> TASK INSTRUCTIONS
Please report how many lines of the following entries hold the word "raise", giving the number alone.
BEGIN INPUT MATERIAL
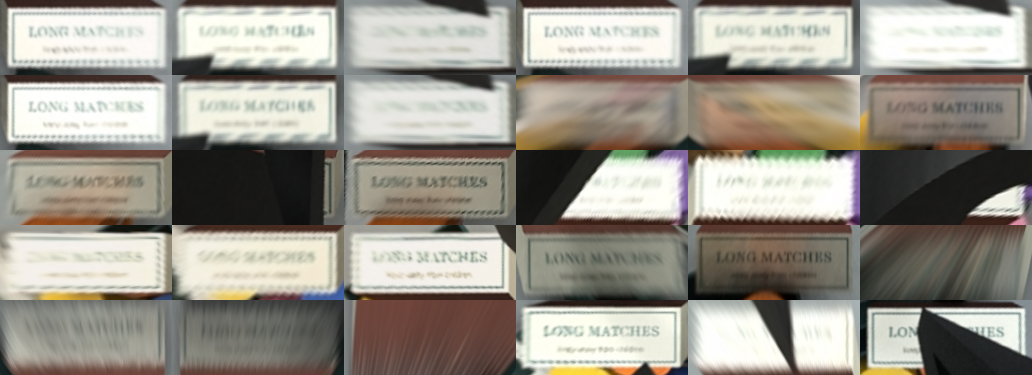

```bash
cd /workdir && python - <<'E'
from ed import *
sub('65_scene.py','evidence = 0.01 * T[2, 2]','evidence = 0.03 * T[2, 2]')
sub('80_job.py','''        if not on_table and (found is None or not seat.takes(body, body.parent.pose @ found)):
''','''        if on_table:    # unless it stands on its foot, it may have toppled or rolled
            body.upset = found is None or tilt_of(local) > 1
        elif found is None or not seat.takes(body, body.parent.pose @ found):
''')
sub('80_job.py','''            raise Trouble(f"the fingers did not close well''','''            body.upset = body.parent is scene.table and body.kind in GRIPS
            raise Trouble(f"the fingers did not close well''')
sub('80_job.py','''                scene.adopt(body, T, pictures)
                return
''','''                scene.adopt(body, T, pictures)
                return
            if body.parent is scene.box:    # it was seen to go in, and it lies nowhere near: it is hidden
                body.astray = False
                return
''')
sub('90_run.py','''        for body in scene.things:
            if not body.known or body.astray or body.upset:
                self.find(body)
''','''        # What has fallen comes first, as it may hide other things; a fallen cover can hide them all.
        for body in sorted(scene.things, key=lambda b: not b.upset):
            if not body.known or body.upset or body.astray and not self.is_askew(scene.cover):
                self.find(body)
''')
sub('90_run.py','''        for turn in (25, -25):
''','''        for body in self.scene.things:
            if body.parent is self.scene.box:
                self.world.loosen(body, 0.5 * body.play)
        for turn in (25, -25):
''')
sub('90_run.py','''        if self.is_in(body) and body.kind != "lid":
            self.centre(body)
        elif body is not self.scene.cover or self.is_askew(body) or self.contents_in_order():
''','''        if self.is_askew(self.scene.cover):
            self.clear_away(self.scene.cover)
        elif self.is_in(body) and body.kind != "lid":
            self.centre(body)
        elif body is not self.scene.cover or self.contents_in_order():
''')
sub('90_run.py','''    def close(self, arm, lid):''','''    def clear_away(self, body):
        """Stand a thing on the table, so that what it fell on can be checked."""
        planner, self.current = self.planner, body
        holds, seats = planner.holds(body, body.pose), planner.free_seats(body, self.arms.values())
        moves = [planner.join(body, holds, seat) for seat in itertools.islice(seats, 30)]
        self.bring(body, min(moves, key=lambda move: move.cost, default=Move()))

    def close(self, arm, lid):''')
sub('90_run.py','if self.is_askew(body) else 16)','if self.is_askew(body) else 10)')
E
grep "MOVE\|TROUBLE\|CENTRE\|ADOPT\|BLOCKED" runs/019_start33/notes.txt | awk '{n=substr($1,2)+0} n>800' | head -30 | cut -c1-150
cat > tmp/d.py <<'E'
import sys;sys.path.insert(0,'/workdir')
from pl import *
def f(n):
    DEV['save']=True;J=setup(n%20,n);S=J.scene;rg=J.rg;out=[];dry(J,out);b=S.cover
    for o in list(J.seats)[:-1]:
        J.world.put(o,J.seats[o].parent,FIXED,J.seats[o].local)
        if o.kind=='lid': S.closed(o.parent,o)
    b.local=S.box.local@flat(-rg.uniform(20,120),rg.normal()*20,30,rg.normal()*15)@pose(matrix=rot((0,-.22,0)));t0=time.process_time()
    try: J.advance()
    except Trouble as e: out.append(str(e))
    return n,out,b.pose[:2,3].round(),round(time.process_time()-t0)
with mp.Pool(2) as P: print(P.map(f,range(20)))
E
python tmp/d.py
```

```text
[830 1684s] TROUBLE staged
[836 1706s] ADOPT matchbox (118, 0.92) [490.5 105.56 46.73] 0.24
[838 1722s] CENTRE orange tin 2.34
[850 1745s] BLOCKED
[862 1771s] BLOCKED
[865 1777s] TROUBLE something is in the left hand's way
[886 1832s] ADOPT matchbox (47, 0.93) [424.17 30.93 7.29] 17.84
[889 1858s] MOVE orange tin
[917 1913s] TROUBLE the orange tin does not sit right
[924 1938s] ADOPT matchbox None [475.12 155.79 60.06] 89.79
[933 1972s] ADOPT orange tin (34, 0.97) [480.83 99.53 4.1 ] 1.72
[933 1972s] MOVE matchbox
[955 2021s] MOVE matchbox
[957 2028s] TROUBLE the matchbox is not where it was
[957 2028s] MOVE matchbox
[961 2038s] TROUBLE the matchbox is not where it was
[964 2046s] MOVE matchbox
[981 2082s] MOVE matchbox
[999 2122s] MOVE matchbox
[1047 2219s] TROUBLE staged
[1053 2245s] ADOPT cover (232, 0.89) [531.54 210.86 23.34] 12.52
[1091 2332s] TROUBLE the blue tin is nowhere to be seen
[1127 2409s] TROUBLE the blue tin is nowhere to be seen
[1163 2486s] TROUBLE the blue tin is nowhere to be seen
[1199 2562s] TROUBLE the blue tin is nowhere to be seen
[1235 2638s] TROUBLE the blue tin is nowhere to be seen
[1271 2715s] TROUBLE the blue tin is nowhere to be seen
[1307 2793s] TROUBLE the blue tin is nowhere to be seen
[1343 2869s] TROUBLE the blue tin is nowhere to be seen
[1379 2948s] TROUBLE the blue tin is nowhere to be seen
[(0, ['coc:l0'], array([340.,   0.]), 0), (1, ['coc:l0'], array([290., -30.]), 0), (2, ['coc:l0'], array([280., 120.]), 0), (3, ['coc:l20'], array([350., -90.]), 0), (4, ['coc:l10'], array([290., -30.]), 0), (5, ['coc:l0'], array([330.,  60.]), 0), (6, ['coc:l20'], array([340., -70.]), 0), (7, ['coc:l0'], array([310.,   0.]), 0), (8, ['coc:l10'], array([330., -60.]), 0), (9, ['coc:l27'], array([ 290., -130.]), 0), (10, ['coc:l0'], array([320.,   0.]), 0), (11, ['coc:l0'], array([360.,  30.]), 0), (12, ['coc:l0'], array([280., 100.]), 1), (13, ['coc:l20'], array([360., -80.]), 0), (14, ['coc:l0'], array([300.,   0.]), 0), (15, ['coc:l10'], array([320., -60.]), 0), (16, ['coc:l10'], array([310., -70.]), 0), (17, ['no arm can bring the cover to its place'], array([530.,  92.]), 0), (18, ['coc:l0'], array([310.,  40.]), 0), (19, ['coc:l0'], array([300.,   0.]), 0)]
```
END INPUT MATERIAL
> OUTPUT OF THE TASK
2